The Ensco Rowan Ralph Coffman jack-up rig was contracted to drill a directional well to test deep subsalt Miocene objectives at the “Tau” prospect at Ship Shoal blocks 336/351 (305-feet water depth), located about five miles northeast of Mahogany field. The well was designed to follow the flank of a salt stock feeder below a 9,000-foot thick salt sheet. Unfortunately, the rig was unable to reach the proposed 29,728 feet total depth (26,000 feet true vertical depth) due to a mechanical failure. According to John Seitz, the well encountered several hydrocarbon shows before the well reached its primary objective, and it was abandoned at 15,254 feet in 2019.

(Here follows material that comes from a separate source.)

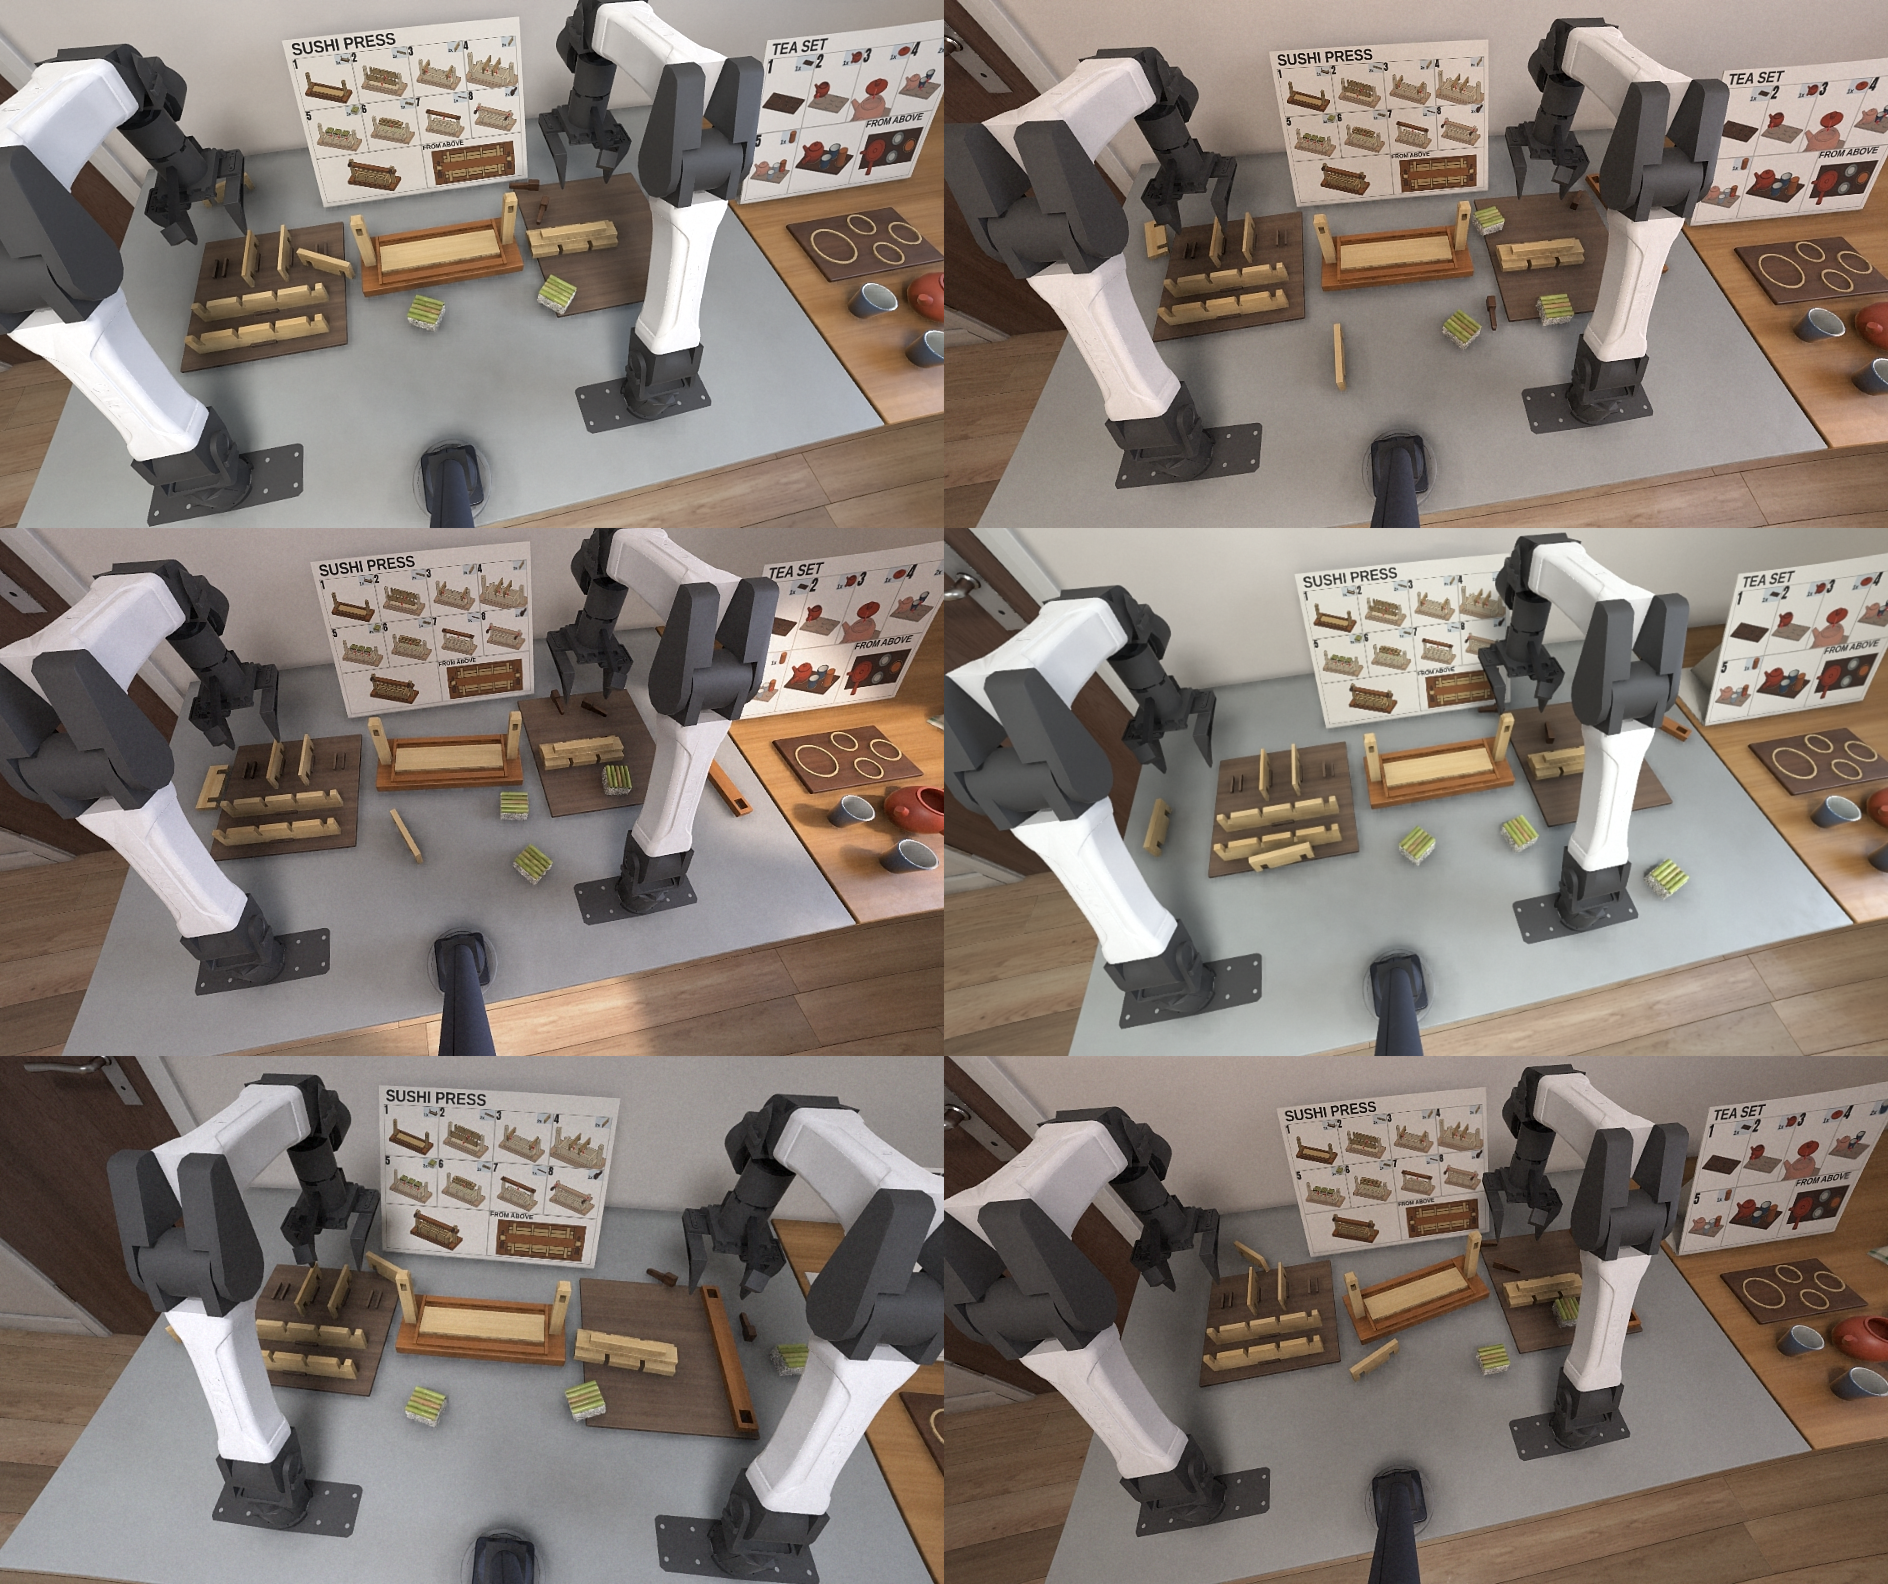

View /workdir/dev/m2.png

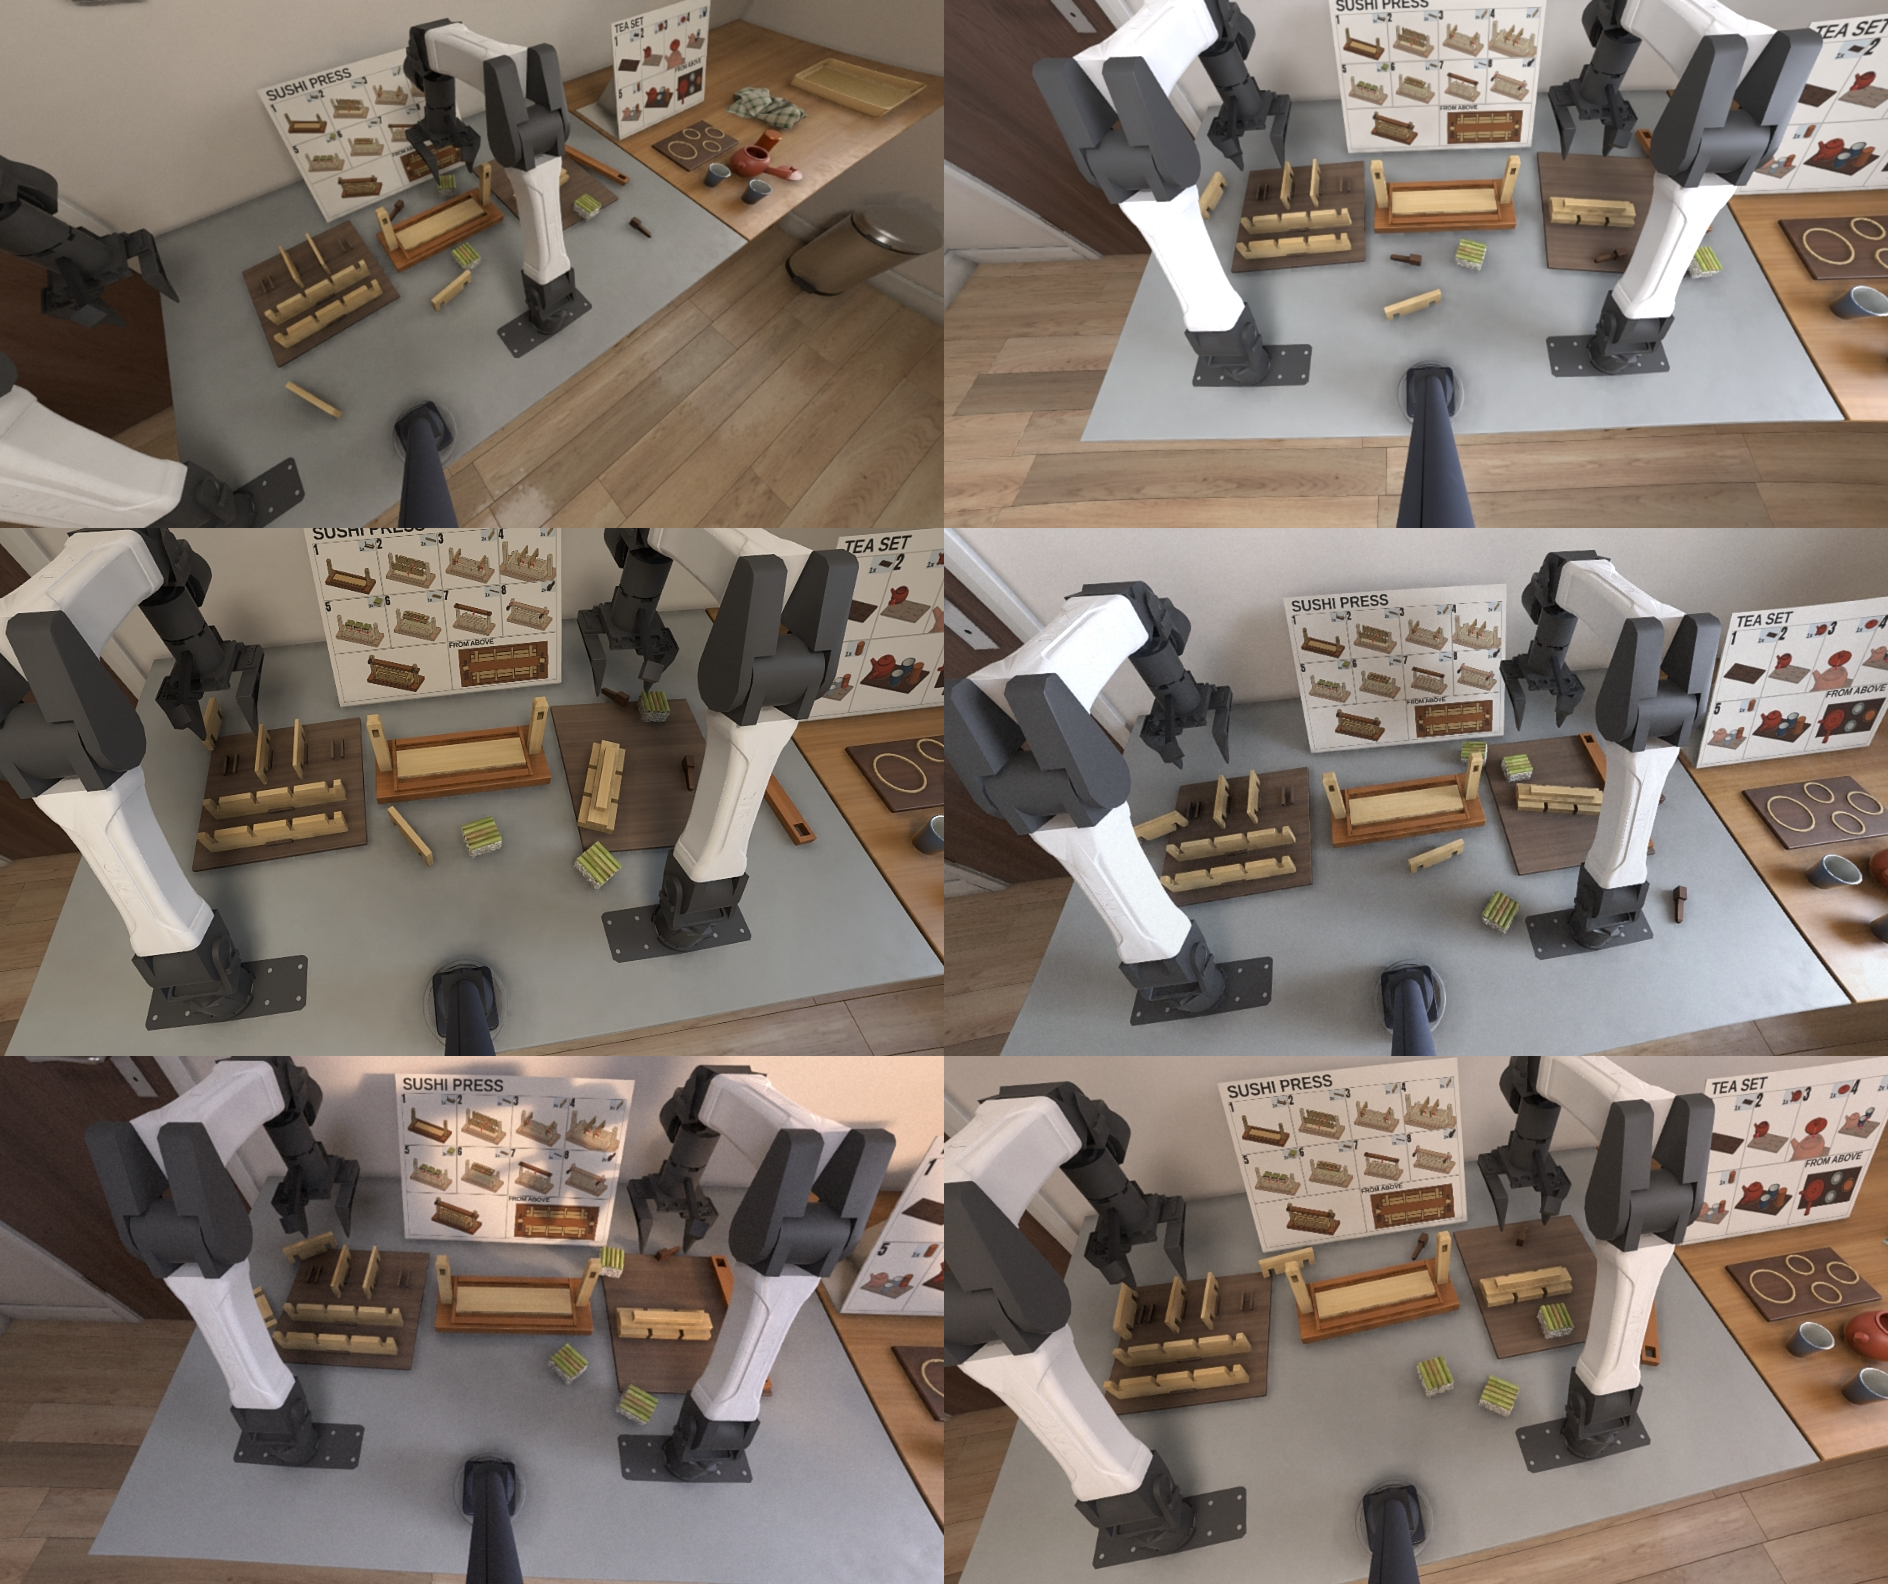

Being a part of the Mahogany exploration and development teams at Anadarko in Houston and working with our colleagues at Anadarko and our partners was a very rewarding experience that we will never forget. Reminiscing about those times more than 30 years ago, what we remember the most is the camaraderie of the dedicated people from a variety of disciplines working together toward a common goal. We recall fondly the excitement of discovery one feels, particularly as a geologist, when our ideas are tested by the drill bit and result in a commercially productive well. This sentiment was shared by many working the early subsalt play. Kurt Tollestrup, former Amoco geophysicist, shared that he felt the collaboration of the Mahogany partnership during field development was one of the great highlights of his career, because he (and industry too) learned so much about seismic imaging and subsalt interpretation that continues to have an impact today.